Kara bent so she could look up into Maggie’s eyes.
“And since Chanukah’s for family, you’ll be right at home.”
She could swear Maggie sat up a little straighter, a little prouder – she could feel the massive, unwavering smile on her face throughout her entire body, even though she couldn’t see her face – as she made her way to her bike, as she drove Kara back to CatCo, as she sped away.
“Eight hundred fifty words on NCPD and alien relations since amnesty, sir. I’m proposing we make it a series. I have a reliable source, detective rank, in the NCPD who’s willing to do what it takes to make sure there’s accountability on all sides here, starting with what the media reports.”

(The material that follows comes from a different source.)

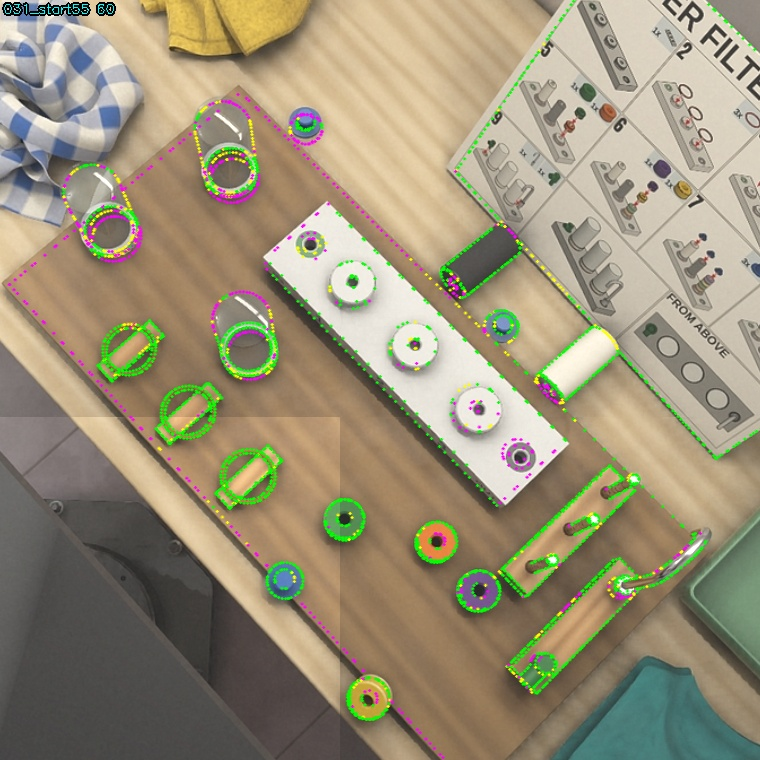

She waited as Snapper finally dragged his skeptical eyes off her face, chin held high as Cat would want it to be; waited as his eyes scanned the pages she’d presented to him; waited until he looked up and told her gruffly, “Looks like you’ve got yourself a series, kid. Don’t screw it up.”
She practically skipped out of the office, knowing better than to so much as let her mouth open, because if she did, the stream of thanks and excitement that would babble out would surely make him change his mind about the whole thing.
“Oh and Danvers,” he called, and she turned, entire body braced for him to tell her that he changed his mind, that her hook was all wrong and sources too skewed and a series was a stupid idea, anyway.
“Happy Chanukah,” he said, with something that looked suspiciously like a half smile on his face.
Kara bounced on her toes and beamed, but before she could open her mouth to thank him, he waved the back of his hands at her like they were hanging from his wrists. “Out out out out, no need to look at me like I just saved your first born from the wrath of god.”
Kara tilted her head and furrowed her brow. “That’s… Passover…”
"Out!"
She scurried, but with a massive smile re-plastered to her face.
Snapper had liked her story; Snapper had said something nice on a personal level to her (which honestly both made her happy and freaked her out a little); and Maggie liked teasing her without ever making fun of her and Maggie liked spending time with her even when she was having a terrible day and Maggie didn’t think she was just an annoying little sister who would intrude on her time with Alex.
Something must be right in the world for Chanukah, after all.